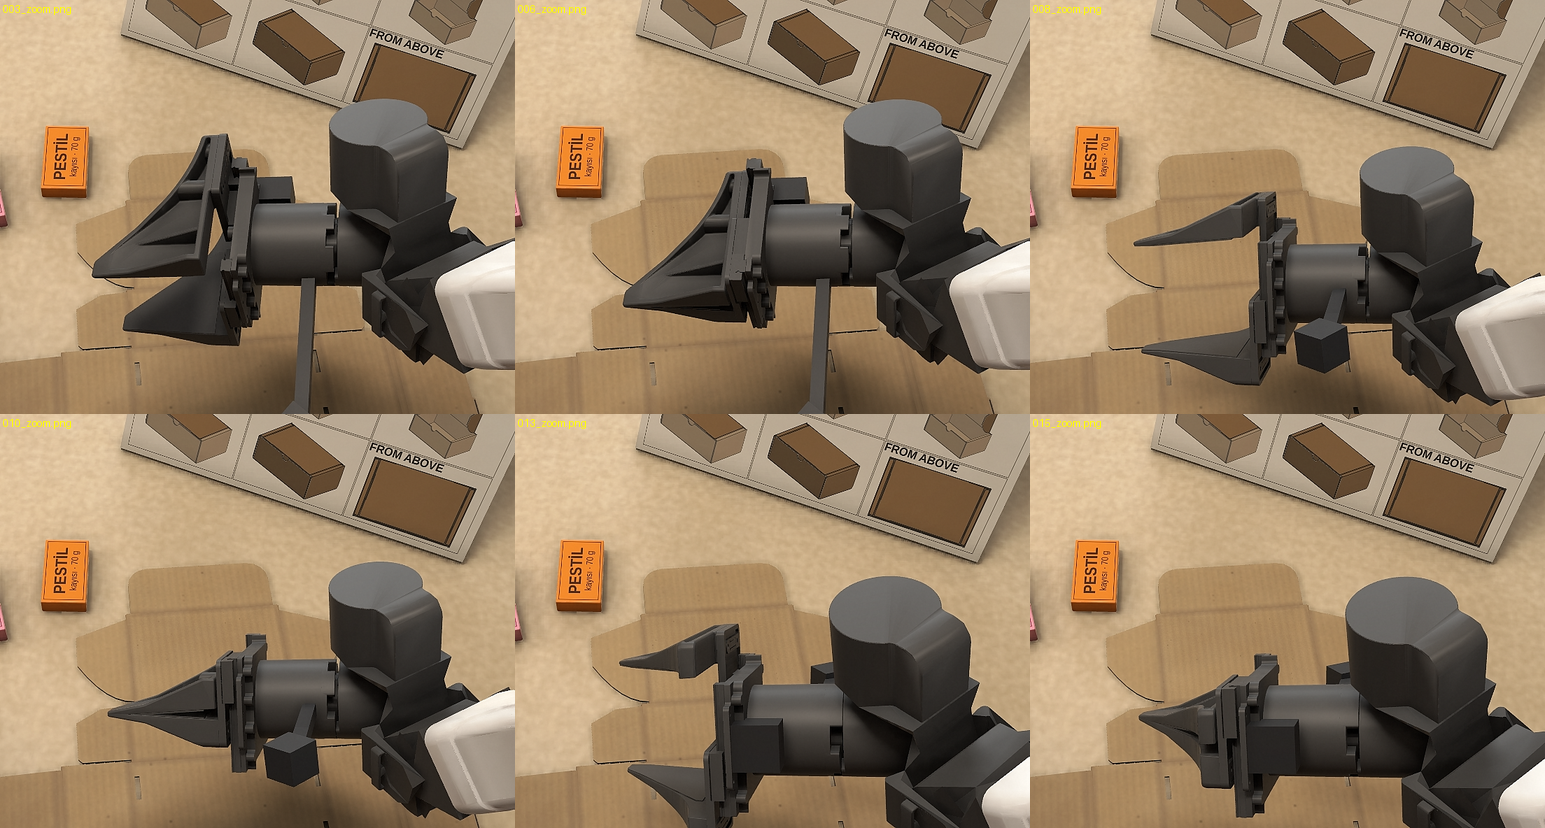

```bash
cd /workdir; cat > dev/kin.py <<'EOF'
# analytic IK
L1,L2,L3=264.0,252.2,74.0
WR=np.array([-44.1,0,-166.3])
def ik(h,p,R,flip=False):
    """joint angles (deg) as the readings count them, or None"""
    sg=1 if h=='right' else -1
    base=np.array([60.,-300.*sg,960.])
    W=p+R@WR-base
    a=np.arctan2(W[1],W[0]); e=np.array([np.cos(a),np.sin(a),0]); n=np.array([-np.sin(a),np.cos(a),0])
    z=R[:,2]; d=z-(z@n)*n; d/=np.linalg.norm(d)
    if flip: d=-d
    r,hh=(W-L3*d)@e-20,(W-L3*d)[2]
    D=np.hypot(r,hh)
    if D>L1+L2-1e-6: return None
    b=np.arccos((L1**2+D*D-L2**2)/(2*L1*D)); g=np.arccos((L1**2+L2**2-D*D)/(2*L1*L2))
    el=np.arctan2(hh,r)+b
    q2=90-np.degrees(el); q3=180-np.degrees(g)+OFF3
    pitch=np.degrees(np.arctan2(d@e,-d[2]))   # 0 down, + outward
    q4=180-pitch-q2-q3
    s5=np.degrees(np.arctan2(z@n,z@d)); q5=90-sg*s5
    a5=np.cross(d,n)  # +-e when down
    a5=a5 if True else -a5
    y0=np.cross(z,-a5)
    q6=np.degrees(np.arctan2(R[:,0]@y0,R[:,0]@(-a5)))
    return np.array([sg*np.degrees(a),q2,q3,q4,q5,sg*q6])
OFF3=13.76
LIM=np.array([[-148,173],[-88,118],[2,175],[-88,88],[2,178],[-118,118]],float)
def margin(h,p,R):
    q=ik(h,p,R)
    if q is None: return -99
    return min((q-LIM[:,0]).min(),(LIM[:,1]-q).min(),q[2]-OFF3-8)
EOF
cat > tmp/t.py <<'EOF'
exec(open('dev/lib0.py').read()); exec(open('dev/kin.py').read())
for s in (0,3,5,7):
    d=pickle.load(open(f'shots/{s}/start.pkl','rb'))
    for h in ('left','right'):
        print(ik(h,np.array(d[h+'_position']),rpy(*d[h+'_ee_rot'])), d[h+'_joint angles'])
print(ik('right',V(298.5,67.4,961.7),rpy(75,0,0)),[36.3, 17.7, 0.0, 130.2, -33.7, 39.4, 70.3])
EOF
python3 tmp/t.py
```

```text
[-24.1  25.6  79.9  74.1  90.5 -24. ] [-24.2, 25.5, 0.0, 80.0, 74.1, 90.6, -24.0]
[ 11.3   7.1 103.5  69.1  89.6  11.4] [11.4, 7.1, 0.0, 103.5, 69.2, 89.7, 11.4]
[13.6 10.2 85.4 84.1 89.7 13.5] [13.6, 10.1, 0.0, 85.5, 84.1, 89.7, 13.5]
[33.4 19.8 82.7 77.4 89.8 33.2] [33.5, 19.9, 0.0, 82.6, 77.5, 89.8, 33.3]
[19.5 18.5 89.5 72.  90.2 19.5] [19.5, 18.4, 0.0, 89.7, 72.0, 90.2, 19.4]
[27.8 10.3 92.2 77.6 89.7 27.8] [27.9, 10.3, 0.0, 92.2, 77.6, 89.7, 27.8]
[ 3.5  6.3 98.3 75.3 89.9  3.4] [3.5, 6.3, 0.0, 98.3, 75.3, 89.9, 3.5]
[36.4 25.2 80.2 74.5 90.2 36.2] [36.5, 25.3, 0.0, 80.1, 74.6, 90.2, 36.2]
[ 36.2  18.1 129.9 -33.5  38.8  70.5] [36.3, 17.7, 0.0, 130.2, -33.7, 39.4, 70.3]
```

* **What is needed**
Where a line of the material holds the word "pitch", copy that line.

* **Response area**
    pitch=np.degrees(np.arctan2(d@e,-d[2]))   # 0 down, + outward
    q4=180-pitch-q2-q3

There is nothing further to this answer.